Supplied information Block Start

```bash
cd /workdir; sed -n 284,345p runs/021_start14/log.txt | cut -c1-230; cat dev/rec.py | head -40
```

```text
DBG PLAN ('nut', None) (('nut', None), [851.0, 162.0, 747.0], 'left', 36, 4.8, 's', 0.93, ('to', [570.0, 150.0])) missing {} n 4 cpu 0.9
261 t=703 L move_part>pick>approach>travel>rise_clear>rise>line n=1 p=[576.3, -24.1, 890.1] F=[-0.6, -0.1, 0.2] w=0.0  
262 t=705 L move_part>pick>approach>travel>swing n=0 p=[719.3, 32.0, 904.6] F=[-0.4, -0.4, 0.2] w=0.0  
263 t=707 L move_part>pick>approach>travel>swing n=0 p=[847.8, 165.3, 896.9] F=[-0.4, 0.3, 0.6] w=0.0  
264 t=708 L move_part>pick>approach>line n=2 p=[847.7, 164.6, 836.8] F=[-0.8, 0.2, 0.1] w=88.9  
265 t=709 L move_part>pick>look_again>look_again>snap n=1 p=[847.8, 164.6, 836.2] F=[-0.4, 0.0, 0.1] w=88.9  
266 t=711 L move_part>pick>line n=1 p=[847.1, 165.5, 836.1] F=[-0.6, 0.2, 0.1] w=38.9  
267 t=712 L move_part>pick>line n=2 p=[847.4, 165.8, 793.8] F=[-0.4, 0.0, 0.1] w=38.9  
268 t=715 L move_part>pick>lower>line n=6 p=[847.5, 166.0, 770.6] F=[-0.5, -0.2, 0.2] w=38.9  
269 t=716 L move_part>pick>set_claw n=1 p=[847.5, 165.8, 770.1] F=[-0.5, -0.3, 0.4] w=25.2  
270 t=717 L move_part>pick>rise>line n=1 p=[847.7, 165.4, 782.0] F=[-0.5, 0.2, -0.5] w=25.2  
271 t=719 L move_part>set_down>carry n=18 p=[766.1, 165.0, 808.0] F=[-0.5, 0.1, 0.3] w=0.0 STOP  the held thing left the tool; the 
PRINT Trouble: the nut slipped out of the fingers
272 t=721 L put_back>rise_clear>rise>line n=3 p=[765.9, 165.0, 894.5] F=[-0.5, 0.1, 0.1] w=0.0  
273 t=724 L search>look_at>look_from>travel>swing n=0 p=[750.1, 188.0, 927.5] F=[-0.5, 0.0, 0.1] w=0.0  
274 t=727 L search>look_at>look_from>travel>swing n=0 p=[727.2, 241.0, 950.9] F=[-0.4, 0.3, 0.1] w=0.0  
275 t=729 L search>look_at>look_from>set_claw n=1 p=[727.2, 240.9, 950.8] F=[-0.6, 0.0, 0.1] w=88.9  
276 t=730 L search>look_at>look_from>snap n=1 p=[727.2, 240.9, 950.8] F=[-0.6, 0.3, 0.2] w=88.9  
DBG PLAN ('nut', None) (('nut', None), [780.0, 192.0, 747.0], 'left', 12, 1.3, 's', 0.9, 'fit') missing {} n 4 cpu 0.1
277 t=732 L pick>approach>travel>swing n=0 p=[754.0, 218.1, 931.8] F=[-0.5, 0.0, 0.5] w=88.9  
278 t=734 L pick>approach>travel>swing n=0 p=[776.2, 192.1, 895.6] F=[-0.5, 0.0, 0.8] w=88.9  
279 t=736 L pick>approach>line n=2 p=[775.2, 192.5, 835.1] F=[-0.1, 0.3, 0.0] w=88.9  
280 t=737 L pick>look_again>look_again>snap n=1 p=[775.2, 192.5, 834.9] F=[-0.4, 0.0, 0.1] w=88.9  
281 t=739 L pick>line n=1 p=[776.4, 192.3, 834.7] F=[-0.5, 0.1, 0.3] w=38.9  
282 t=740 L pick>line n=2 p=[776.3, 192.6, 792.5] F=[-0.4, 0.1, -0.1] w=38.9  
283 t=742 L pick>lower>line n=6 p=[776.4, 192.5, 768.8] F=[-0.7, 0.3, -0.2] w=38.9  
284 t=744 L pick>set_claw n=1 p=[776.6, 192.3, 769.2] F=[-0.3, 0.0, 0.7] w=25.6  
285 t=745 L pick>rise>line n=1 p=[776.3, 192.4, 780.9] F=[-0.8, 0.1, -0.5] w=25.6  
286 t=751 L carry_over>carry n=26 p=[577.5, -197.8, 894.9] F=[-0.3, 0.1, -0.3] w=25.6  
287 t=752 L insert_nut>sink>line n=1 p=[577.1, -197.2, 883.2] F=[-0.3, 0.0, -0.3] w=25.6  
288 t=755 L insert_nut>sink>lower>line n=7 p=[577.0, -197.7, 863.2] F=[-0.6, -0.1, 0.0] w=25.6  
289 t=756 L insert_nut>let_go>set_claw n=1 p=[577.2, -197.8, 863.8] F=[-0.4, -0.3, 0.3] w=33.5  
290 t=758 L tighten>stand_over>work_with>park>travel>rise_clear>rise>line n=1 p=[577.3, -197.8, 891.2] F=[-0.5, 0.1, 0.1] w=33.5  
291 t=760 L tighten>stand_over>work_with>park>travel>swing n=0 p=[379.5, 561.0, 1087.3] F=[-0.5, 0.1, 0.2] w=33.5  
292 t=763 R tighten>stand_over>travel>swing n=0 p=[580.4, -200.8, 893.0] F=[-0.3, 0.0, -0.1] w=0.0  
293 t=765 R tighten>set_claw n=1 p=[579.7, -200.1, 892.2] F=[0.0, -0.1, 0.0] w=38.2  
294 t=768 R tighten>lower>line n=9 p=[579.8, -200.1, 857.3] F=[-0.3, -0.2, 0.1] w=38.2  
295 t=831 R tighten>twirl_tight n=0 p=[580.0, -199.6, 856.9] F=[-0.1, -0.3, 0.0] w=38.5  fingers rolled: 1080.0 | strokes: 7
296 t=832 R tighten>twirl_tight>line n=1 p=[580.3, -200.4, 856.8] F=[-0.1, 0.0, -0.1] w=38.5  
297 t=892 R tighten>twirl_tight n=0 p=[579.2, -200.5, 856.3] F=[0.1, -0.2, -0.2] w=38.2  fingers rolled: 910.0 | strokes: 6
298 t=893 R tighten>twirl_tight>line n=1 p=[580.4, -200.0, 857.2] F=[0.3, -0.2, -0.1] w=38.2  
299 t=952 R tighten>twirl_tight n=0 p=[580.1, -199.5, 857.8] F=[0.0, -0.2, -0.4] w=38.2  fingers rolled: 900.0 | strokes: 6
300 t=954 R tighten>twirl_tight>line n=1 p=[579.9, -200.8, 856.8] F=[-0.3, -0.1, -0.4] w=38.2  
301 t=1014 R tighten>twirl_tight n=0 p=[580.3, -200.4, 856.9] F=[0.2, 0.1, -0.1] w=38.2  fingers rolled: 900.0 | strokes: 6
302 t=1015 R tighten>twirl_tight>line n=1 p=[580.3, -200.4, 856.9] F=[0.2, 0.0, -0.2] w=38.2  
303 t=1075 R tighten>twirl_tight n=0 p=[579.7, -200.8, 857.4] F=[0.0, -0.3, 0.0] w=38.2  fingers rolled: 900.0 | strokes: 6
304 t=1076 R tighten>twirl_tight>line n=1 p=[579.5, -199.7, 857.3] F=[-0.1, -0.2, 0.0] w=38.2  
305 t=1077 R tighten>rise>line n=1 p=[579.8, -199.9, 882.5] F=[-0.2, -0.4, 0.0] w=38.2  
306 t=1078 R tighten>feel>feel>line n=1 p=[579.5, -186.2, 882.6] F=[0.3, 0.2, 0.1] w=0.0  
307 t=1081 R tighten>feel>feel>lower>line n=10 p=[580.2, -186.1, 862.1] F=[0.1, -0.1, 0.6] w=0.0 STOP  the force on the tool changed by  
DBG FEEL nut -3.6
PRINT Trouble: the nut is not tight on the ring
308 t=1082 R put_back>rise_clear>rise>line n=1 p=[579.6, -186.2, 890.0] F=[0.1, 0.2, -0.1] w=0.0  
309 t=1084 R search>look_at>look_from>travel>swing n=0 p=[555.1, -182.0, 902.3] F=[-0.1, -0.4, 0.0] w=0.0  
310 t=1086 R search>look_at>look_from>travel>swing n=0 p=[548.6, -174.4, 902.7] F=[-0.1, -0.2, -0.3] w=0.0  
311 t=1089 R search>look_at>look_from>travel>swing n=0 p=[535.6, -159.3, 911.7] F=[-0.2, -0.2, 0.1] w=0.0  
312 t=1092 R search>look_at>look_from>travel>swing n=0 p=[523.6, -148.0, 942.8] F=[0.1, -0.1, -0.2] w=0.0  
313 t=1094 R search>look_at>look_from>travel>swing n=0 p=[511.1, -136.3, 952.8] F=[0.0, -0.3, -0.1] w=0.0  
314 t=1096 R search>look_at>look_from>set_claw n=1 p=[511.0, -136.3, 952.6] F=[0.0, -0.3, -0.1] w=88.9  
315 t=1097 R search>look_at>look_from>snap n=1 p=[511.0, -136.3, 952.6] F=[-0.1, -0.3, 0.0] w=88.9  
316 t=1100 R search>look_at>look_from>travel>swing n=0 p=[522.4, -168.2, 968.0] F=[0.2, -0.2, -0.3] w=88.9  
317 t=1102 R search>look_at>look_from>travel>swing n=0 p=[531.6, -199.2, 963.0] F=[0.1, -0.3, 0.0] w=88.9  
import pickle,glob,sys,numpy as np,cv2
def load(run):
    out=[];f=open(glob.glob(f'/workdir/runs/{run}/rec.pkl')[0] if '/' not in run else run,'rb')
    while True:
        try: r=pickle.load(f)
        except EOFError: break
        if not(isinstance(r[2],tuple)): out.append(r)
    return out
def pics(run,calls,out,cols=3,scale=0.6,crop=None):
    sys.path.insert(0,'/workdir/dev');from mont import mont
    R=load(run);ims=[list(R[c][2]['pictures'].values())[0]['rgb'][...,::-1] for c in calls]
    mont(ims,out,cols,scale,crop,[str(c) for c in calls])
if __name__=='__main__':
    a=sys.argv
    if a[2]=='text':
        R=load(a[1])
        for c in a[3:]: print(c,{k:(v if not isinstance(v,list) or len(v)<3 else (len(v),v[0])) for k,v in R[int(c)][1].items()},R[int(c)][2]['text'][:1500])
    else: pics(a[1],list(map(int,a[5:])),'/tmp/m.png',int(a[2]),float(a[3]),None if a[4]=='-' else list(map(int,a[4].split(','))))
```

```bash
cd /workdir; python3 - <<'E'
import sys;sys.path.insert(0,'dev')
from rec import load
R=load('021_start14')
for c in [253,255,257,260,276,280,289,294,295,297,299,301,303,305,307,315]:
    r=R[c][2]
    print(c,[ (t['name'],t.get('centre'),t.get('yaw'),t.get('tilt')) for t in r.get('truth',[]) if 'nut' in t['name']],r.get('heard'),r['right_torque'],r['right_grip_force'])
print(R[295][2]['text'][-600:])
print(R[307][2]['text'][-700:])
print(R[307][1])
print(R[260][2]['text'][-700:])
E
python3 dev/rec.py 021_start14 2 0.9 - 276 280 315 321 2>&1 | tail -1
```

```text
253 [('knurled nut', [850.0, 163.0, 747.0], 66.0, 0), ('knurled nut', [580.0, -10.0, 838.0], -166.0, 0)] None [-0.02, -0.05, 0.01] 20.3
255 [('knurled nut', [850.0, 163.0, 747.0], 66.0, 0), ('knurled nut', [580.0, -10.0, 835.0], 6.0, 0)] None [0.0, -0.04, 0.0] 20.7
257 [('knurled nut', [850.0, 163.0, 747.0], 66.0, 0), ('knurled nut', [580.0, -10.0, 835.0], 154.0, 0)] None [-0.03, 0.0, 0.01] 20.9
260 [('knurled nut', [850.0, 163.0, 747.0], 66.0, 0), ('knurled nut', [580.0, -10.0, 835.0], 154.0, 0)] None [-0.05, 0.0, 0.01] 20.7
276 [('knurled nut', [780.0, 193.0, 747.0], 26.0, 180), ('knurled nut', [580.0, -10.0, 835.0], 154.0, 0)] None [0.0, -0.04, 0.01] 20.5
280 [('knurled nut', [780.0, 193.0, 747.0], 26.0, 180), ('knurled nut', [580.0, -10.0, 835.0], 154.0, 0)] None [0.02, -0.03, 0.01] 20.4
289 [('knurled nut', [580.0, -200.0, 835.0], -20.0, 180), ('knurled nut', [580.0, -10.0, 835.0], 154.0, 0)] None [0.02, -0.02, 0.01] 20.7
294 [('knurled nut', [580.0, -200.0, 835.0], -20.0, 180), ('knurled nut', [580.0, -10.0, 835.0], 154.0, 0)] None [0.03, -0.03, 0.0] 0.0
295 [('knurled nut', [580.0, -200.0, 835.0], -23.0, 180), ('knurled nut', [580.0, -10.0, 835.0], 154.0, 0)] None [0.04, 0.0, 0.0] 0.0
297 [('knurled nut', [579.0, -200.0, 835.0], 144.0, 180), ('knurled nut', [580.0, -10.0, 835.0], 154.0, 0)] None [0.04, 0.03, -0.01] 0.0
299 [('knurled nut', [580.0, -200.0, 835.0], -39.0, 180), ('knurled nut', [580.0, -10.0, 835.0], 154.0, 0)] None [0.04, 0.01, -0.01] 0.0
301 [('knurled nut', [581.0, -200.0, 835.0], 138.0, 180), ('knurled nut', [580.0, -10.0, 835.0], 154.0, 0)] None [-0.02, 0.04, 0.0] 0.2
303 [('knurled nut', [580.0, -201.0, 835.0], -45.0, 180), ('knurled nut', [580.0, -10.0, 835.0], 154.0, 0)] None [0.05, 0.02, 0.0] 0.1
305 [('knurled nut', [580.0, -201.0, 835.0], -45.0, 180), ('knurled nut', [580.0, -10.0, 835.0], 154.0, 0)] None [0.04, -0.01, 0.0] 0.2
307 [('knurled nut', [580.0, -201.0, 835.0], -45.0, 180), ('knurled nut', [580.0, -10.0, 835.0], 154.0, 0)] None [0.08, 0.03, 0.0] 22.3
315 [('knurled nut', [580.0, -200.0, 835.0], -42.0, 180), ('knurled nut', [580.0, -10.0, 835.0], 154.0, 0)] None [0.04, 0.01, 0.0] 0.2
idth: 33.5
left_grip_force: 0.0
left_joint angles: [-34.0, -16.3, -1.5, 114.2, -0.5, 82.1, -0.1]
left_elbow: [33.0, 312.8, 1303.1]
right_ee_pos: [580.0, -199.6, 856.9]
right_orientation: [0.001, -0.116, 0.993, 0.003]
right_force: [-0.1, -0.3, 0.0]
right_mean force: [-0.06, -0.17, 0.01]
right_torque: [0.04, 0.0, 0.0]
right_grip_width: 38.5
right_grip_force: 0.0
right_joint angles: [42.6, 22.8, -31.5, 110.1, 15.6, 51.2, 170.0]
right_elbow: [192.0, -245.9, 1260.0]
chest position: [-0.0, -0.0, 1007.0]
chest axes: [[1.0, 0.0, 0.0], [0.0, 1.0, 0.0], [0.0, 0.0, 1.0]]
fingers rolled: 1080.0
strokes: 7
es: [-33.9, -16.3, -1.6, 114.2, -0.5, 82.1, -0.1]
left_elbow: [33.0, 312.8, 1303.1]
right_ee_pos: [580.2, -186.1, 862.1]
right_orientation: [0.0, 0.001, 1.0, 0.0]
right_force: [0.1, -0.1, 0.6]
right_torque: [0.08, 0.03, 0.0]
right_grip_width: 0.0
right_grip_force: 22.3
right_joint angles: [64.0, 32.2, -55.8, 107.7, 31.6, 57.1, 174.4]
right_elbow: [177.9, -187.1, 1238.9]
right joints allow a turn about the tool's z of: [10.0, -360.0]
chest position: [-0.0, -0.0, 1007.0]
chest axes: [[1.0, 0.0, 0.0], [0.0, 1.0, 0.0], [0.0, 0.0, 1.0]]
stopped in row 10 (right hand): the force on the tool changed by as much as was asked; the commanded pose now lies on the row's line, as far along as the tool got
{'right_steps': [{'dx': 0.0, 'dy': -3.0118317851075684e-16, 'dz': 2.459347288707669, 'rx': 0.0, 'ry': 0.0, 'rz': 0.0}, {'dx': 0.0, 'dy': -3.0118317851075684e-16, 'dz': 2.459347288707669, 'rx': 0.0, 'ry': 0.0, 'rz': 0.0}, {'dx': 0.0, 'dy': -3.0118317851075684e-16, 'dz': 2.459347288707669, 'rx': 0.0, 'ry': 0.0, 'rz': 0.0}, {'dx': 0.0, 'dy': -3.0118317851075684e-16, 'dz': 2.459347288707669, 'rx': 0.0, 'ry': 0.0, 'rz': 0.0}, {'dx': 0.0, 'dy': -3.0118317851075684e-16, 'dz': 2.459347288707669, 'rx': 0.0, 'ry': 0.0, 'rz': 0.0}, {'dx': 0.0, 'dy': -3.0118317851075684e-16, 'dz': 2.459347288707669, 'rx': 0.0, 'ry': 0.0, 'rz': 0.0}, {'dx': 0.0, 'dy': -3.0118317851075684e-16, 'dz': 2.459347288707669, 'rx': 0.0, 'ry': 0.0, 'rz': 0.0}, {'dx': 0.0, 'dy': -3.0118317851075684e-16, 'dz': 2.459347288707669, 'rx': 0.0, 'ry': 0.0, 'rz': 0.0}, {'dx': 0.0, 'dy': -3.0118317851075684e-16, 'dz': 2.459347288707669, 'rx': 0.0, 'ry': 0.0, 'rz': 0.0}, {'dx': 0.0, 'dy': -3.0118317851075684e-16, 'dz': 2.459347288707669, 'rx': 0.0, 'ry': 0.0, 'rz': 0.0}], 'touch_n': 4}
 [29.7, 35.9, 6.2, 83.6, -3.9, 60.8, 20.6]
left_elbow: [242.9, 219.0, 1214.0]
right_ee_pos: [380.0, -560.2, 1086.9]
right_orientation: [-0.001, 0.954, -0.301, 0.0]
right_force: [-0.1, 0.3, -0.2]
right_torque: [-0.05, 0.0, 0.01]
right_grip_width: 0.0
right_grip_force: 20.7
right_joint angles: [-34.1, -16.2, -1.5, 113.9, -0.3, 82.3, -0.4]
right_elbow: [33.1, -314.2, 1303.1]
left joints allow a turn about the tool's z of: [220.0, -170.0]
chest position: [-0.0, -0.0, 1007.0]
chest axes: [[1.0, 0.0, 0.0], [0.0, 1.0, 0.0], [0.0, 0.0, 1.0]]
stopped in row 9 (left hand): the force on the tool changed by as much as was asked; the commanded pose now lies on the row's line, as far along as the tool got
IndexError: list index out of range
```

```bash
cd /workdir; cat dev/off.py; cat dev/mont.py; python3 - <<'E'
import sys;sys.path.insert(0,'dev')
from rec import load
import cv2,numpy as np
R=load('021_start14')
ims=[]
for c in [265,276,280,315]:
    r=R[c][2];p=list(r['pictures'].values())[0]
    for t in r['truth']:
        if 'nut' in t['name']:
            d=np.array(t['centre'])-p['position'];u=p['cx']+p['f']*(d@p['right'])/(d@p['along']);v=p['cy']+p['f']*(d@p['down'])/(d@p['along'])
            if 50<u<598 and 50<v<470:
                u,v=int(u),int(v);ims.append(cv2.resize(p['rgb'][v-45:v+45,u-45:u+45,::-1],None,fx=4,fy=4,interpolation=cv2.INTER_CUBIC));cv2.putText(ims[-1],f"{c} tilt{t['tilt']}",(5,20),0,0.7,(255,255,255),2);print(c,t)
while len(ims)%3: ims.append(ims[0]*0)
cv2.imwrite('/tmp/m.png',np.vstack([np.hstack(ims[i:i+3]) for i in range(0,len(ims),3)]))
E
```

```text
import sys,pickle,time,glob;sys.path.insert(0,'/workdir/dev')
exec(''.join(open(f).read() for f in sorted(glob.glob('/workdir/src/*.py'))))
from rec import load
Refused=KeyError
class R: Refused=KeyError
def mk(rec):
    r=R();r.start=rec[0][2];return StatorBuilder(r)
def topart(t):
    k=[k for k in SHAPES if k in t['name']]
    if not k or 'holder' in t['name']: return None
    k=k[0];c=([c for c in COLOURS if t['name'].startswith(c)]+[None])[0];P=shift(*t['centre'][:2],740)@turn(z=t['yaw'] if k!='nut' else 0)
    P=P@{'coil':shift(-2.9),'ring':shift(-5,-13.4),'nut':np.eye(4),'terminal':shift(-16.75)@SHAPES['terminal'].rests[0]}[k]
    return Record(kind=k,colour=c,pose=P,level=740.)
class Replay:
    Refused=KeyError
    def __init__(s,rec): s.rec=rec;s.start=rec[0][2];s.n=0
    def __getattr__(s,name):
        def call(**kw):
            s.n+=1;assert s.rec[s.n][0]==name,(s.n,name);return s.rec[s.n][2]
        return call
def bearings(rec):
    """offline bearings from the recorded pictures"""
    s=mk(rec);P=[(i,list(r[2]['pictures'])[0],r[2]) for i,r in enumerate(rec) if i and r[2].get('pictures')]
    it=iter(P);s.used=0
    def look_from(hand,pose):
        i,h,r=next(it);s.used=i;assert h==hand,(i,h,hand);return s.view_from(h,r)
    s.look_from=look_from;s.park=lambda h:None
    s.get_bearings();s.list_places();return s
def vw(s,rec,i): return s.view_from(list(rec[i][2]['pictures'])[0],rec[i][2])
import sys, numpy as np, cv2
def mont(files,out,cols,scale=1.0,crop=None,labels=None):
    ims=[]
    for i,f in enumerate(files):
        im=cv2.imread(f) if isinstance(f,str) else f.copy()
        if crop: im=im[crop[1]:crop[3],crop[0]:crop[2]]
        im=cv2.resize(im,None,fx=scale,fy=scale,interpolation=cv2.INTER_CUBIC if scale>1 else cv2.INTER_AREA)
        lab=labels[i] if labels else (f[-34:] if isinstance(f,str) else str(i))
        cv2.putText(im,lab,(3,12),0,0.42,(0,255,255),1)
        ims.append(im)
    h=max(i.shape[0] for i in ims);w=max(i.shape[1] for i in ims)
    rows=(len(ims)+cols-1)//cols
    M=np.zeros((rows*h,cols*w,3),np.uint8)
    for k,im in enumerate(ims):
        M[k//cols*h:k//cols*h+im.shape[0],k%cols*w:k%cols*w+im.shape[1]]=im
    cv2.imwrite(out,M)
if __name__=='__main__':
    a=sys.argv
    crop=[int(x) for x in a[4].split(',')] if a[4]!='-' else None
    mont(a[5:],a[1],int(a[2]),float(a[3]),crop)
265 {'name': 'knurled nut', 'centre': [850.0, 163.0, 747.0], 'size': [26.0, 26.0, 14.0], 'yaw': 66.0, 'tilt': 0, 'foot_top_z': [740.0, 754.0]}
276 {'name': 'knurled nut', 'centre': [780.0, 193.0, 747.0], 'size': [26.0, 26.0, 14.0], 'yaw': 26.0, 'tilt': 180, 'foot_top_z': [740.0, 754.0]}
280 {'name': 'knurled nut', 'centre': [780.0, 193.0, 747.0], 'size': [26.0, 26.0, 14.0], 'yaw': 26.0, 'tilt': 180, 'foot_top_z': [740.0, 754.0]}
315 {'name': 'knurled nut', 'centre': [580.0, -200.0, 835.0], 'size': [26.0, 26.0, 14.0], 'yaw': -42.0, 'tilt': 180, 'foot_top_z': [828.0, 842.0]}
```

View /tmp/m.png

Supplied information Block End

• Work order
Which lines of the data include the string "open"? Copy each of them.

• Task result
    out=[];f=open(glob.glob(f'/workdir/runs/{run}/rec.pkl')[0] if '/' not in run else run,'rb')
exec(''.join(open(f).read() for f in sorted(glob.glob('/workdir/src/*.py'))))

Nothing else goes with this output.